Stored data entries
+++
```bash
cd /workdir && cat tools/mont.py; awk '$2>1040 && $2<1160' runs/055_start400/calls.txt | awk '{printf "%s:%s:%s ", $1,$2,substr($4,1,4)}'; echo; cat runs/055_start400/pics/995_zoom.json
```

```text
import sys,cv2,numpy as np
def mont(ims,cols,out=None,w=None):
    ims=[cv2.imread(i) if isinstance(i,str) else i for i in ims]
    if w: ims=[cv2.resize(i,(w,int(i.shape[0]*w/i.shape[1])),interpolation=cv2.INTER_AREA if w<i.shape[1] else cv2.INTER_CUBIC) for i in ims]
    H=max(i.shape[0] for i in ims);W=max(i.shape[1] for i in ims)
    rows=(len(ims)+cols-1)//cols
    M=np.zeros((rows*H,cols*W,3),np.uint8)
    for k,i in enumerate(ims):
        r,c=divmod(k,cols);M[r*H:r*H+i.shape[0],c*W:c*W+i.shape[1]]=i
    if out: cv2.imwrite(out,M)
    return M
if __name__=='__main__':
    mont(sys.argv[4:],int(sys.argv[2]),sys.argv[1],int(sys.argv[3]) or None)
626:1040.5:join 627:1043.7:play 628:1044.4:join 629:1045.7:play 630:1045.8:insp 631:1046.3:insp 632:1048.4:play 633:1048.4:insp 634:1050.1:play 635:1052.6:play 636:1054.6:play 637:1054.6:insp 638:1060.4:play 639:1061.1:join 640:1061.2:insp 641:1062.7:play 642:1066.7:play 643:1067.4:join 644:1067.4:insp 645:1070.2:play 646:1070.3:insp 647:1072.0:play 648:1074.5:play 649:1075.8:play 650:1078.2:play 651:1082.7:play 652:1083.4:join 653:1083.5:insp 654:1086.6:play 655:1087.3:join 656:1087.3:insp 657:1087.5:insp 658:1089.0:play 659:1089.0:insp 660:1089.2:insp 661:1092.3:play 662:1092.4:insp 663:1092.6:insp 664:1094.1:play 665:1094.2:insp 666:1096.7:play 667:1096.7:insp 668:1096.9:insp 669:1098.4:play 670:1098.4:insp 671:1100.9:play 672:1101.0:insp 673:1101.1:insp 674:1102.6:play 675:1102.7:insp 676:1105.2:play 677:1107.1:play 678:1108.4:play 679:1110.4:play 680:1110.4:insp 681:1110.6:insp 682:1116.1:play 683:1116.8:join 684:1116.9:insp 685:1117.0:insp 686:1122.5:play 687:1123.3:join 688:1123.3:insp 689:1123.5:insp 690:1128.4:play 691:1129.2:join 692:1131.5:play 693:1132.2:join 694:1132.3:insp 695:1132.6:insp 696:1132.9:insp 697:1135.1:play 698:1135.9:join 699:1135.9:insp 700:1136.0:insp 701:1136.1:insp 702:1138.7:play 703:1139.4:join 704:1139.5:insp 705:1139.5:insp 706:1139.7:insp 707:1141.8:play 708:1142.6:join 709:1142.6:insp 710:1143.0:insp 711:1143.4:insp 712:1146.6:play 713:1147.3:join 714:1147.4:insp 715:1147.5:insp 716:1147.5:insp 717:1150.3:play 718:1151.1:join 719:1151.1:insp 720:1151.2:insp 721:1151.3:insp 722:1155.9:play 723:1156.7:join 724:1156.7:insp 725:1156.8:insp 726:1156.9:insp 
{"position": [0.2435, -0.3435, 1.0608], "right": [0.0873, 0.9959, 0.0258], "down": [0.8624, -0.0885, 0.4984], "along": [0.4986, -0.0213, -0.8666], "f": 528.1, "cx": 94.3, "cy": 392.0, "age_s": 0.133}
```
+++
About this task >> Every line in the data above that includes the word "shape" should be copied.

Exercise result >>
    if w: ims=[cv2.resize(i,(w,int(i.shape[0]*w/i.shape[1])),interpolation=cv2.INTER_AREA if w<i.shape[1] else cv2.INTER_CUBIC) for i in ims]
    H=max(i.shape[0] for i in ims);W=max(i.shape[1] for i in ims)
        r,c=divmod(k,cols);M[r*H:r*H+i.shape[0],c*W:c*W+i.shape[1]]=i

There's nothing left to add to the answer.